И вот что они оба говорили в первые минуты встречи, о чем — этого Евгений Евгеньич не помнил и теперь, не вспомнил бы и тогда, на следующий день. Вот только спросил о сыне сразу же:
— А Борька где?
Разумеется, где же ему быть, как не на работе! Парнишку нарядили сено возить, и ничего с ним не произошло — с чего он выдумал свои страхи?
Еще спросил, почему Варвара здесь одна.
— Татьяну Лопахину послали со мной, да что-то занемогла. Вот и кручусь тут одна. А ить лес, жутко…
Никого она никогда не боялась, Варвара, — это уж так сказала, для некоей формы, как полагается говорить женщине. А убирать сено сюда никогда и не посылали больше трех человек. Полянка хоть и широка, да травка на ней вырастала не больно густо.
Муж и жена Пожидаевы сели под копну с той стороны, где была тень. Евгений Евгеньич разулся, снял гимнастерку, вздыхал облегченно, блаженно. Варвара принесла из соседнего куста оплетенную бутыль.
— Ох ты! — воскликнул он. — Знакомая! Дай-ка.
И, облапив бутыль, припал к горлышку, словно не вода из выселковского колодца была в ней, а хорошее вино. Пил долго, раза два останавливался, переводил дыхание, улыбался захолоделыми губами и опять припадал.
— Про эту рану писал, Женя? — спросила Варвара, осторожно трогая его руку.
Повязка на ней сбилась и держалась только на больном месте, присохла.
— Про эту, — сказал он.
— Болит, чай?
— Нет уже.
— Какое там!.. Гляди-ко.
Она бережно поправила бинт, соболезнующе заглянула в глаза.
— Осколком тяпнуло навылет, — объяснил он ей. — Невелика рана, кость только задело, потому долго не заживает. А так ничего, не болит.

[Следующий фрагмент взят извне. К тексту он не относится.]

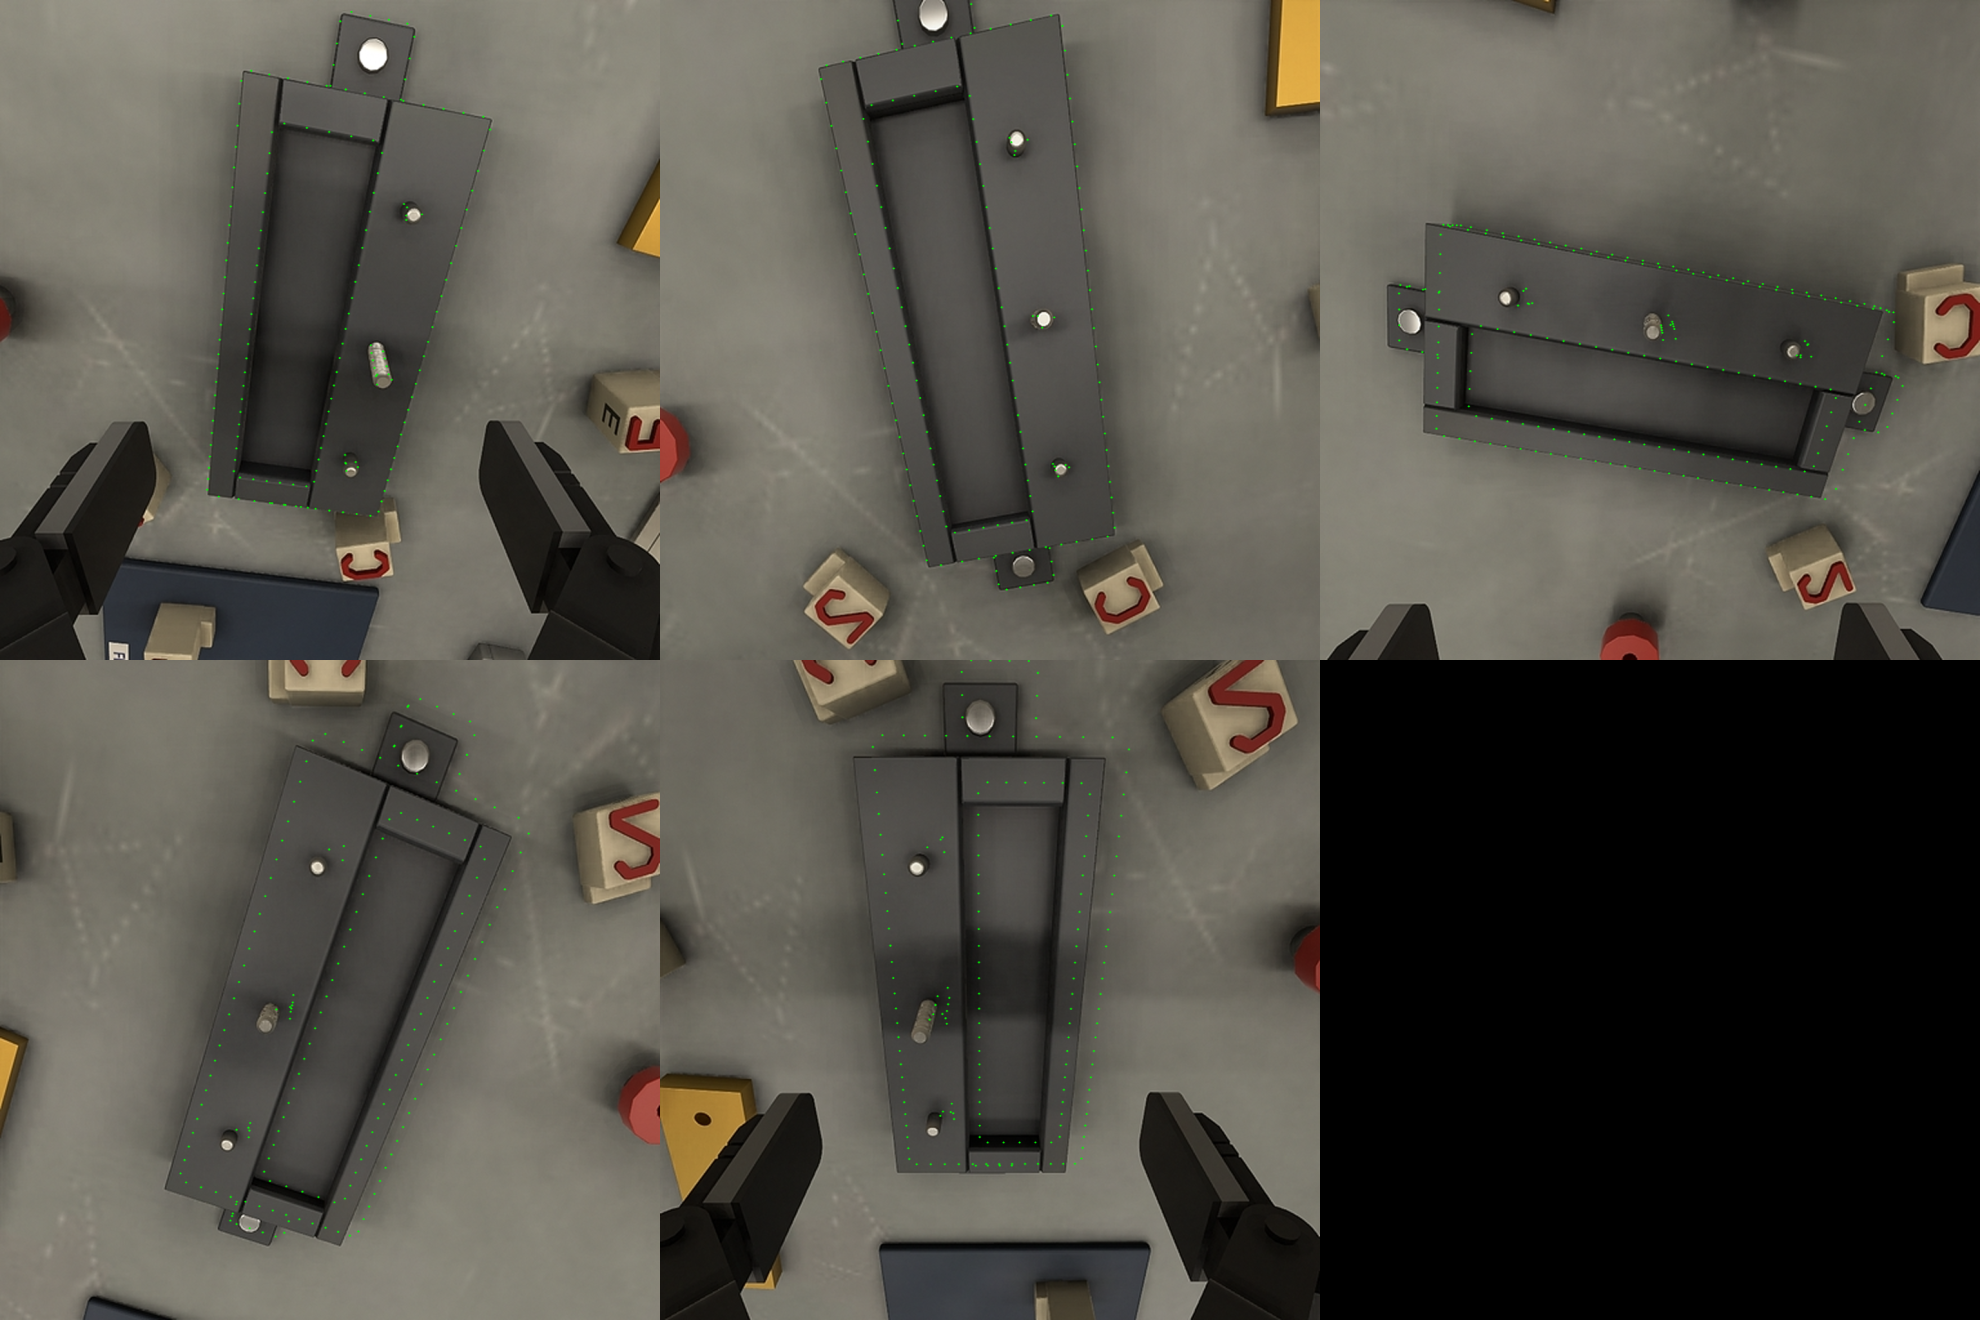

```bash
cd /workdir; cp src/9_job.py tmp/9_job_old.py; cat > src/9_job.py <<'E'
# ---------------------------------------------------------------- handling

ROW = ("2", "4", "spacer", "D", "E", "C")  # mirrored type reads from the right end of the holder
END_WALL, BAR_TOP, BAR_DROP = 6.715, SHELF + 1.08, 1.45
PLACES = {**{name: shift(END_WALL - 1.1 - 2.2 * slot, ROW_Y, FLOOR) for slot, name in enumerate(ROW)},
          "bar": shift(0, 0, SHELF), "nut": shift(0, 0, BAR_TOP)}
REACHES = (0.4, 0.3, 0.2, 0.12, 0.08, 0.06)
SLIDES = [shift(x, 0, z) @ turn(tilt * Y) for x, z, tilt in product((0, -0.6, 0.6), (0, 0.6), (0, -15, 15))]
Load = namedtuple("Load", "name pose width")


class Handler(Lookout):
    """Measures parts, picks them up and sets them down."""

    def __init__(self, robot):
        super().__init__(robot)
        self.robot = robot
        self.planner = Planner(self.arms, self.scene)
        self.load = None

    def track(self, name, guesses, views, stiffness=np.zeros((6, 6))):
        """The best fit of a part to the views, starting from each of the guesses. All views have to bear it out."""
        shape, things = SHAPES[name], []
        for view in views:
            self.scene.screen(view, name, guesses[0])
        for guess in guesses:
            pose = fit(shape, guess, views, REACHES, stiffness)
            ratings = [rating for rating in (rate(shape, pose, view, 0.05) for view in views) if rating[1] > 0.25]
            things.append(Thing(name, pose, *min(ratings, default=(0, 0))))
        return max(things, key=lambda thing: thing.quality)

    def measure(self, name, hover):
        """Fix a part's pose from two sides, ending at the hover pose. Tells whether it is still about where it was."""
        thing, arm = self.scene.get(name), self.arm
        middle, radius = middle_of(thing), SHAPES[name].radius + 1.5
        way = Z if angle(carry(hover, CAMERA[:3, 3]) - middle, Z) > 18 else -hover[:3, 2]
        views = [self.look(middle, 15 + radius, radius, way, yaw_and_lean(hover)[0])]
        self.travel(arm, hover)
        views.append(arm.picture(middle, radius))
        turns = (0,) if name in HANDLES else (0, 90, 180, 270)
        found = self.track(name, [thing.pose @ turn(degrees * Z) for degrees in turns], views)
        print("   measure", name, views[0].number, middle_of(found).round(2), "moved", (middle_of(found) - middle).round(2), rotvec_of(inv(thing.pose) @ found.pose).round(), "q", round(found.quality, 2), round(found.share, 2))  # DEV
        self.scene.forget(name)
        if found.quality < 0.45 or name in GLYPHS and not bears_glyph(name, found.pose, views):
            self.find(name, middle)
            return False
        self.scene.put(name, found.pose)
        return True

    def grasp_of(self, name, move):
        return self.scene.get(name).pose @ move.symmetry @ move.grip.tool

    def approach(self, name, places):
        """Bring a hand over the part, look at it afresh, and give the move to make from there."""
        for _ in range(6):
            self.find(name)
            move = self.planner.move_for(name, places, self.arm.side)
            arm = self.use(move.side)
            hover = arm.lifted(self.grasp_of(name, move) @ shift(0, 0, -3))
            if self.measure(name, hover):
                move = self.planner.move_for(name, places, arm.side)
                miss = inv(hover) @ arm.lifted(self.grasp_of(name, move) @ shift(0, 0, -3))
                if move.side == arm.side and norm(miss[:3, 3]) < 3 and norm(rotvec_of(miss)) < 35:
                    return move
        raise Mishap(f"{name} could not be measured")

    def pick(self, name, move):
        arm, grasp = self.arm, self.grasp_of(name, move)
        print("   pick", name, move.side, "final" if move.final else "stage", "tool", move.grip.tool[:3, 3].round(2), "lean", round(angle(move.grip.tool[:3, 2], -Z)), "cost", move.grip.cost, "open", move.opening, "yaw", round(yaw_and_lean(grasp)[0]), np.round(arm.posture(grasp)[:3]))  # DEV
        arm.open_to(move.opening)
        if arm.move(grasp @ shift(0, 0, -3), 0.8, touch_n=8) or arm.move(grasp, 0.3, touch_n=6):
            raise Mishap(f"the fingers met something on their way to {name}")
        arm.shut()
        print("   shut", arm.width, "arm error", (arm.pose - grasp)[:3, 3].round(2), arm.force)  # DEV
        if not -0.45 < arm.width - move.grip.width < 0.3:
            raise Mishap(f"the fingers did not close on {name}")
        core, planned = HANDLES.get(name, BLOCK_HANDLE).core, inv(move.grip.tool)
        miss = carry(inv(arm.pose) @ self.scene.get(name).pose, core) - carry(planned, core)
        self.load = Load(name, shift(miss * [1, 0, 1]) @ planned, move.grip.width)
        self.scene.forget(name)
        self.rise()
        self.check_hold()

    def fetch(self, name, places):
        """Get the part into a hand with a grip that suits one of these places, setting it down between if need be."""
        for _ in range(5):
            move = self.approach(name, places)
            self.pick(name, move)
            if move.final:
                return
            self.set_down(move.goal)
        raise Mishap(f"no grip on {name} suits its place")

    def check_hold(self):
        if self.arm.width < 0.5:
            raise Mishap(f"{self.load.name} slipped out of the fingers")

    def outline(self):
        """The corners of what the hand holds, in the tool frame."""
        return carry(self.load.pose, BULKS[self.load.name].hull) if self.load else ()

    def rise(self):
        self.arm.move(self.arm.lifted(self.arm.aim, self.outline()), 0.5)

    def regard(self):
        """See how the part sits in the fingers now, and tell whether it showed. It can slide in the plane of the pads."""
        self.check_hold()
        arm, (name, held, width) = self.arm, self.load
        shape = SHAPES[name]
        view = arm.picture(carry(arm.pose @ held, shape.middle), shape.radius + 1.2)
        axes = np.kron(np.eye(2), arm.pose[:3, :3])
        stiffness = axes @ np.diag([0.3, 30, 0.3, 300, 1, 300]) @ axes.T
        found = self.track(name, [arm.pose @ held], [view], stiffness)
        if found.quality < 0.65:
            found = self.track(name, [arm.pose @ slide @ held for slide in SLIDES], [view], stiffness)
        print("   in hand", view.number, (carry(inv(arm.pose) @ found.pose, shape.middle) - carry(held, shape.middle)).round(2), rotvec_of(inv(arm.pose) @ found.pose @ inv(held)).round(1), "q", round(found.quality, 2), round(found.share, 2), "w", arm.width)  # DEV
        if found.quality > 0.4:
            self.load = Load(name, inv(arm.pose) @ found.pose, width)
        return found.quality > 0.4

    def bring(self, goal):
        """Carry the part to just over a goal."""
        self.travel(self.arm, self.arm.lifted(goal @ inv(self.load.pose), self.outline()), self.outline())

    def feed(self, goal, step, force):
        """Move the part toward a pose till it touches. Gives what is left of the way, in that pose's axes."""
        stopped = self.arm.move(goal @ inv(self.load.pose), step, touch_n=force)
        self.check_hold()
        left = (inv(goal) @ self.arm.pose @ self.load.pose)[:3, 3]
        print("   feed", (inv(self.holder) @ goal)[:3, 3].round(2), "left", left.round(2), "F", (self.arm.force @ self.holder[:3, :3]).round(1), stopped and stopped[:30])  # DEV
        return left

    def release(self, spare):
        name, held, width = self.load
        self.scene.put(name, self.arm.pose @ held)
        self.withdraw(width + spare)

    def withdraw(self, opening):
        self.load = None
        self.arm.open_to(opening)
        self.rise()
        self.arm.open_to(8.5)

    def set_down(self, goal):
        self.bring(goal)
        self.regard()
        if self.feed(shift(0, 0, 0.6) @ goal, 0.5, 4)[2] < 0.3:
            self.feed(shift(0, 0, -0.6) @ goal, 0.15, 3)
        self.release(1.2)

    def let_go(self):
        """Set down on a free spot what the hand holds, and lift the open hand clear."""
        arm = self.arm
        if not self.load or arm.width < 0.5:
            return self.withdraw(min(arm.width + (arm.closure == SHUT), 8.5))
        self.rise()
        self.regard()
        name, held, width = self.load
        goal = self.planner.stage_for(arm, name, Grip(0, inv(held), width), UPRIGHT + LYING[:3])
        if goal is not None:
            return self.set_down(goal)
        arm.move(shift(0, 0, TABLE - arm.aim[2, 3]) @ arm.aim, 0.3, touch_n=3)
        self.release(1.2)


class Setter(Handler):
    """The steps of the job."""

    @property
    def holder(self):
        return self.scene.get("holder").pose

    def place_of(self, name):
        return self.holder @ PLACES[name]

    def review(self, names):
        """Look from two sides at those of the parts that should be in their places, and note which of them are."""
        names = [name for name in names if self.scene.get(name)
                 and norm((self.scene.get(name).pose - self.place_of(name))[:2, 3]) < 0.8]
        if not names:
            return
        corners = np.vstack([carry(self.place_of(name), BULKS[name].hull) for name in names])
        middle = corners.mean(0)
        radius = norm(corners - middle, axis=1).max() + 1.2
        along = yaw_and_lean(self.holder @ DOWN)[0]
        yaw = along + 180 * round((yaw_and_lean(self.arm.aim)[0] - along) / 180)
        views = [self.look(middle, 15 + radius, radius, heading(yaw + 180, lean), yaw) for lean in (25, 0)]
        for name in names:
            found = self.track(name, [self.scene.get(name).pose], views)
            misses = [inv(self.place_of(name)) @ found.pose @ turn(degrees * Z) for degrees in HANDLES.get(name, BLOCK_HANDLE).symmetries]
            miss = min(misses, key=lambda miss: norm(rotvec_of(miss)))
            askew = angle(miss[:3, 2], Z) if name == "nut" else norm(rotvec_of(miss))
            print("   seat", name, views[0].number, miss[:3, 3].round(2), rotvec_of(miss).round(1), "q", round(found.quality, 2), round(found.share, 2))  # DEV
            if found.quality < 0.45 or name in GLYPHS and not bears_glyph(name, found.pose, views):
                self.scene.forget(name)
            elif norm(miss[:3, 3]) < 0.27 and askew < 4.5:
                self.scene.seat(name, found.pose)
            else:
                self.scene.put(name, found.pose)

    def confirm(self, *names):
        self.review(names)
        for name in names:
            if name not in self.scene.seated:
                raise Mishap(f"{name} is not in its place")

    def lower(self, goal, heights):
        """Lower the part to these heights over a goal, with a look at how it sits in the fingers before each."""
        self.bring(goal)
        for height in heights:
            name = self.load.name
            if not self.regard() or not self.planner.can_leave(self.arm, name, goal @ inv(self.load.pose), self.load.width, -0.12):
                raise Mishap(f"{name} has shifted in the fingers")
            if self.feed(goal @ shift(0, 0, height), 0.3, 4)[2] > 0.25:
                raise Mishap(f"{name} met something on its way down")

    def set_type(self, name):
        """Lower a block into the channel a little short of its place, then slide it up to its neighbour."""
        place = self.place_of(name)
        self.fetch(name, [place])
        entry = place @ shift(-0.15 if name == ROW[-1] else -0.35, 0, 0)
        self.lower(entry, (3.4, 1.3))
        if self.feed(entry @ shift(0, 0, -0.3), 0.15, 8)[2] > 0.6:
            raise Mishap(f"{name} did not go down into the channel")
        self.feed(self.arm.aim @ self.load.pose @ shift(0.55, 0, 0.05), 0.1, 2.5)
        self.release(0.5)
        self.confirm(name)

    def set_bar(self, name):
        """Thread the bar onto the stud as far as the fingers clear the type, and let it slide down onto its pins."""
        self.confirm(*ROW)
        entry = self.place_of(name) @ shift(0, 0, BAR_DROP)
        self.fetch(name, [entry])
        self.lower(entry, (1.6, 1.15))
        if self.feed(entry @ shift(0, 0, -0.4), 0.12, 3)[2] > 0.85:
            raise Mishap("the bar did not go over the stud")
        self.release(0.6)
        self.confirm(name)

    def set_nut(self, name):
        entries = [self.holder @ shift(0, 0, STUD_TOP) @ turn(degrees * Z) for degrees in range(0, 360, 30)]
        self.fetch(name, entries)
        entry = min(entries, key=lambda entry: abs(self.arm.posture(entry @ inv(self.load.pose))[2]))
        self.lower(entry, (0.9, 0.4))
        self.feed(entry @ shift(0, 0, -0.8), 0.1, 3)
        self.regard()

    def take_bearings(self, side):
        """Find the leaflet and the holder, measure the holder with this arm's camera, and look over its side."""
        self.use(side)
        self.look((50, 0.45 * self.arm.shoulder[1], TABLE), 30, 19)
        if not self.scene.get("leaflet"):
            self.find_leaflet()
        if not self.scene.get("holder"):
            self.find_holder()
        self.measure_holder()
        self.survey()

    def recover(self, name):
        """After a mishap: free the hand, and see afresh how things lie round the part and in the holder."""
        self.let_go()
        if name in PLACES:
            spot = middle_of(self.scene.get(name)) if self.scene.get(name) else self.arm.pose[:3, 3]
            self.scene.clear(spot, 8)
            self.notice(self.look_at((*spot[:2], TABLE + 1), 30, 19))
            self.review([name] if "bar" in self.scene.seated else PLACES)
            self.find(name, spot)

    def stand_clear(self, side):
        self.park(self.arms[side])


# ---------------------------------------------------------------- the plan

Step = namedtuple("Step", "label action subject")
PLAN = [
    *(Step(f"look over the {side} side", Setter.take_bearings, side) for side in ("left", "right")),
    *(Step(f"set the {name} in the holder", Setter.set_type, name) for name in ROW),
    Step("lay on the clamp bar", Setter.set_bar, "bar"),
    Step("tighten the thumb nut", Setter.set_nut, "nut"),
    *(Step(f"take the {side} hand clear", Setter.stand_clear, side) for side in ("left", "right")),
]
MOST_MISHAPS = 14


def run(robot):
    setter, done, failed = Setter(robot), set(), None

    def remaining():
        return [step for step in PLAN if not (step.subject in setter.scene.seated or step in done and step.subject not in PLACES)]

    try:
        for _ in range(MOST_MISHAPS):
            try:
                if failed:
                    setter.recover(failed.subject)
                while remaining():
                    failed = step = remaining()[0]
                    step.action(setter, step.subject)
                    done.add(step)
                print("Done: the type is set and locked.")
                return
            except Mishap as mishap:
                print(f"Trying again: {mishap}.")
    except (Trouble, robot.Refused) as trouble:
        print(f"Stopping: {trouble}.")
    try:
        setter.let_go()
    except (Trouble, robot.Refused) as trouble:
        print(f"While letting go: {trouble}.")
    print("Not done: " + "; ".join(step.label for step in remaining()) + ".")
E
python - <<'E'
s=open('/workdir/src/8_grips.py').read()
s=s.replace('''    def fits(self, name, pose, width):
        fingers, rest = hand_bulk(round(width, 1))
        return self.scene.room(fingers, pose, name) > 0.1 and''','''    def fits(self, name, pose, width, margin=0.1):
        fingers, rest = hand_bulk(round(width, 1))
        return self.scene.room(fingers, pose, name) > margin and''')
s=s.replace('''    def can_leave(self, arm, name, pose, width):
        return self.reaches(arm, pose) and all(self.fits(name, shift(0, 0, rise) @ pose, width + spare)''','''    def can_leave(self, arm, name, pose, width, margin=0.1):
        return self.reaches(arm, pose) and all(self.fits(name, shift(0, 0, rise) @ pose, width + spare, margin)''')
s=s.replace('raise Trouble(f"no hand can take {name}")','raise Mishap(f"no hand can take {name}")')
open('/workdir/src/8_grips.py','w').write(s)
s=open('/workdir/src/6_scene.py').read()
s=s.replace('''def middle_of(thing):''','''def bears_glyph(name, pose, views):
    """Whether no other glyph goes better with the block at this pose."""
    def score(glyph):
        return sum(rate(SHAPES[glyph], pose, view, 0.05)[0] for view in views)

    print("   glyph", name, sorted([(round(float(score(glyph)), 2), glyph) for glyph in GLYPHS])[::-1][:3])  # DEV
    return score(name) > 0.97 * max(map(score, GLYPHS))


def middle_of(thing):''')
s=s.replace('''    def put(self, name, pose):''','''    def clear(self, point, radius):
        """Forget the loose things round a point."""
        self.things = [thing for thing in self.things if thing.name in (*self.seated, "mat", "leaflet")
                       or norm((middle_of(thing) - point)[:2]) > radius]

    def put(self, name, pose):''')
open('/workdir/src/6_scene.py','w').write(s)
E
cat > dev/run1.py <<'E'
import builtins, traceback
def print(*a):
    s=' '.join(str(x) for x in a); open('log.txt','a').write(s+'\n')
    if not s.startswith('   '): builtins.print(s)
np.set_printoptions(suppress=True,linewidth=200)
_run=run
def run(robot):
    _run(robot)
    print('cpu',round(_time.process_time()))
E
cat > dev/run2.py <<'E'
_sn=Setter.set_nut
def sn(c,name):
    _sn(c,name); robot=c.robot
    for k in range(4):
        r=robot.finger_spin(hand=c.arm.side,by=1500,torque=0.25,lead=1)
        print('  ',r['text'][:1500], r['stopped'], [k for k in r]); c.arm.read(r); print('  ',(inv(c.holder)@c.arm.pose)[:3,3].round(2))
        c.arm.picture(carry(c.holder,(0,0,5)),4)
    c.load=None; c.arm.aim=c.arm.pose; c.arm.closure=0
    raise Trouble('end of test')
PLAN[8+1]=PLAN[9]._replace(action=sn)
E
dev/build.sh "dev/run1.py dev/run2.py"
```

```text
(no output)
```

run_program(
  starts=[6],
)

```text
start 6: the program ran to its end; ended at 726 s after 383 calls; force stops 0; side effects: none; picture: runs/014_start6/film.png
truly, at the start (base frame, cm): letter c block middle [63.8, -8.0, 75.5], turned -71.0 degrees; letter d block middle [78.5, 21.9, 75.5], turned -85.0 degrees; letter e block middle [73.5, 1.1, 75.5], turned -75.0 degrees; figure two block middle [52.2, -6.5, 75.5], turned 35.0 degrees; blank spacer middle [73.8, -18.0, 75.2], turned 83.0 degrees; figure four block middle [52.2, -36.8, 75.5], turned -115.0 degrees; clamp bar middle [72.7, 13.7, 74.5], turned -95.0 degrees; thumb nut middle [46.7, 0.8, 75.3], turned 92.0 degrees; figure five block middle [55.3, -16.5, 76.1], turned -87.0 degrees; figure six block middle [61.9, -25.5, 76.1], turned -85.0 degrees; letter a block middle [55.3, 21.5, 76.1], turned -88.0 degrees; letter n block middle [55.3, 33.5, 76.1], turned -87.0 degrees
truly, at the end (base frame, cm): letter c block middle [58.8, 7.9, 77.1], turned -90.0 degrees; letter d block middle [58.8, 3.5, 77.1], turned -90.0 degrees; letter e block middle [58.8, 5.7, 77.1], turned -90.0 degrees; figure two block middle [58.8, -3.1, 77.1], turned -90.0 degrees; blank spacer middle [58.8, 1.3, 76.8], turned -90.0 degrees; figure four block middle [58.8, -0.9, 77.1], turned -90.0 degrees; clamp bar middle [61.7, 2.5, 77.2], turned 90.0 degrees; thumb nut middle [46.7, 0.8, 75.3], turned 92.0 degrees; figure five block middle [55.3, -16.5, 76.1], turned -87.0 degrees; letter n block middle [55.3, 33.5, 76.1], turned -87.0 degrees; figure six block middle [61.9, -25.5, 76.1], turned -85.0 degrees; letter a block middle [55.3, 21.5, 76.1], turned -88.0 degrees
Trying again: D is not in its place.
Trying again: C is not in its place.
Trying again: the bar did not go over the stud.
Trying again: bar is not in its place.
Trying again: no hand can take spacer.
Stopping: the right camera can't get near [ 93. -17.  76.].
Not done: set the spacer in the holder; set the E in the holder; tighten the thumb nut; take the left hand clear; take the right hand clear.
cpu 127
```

— Какое уж там… — повторила она, вздохнув.
— Да плюнь. Давай не будем об этом. Не люблю. Как вы-то тут?
— Да что мы!.. Живем вот.
Он то и дело ловил на себе взгляд жены, и в этом взгляде было что-то такое, словно она присматривалась и привыкала к нему, к новому. Да и сам Евгений Евгеньич все осматривал ее как бы украдкой.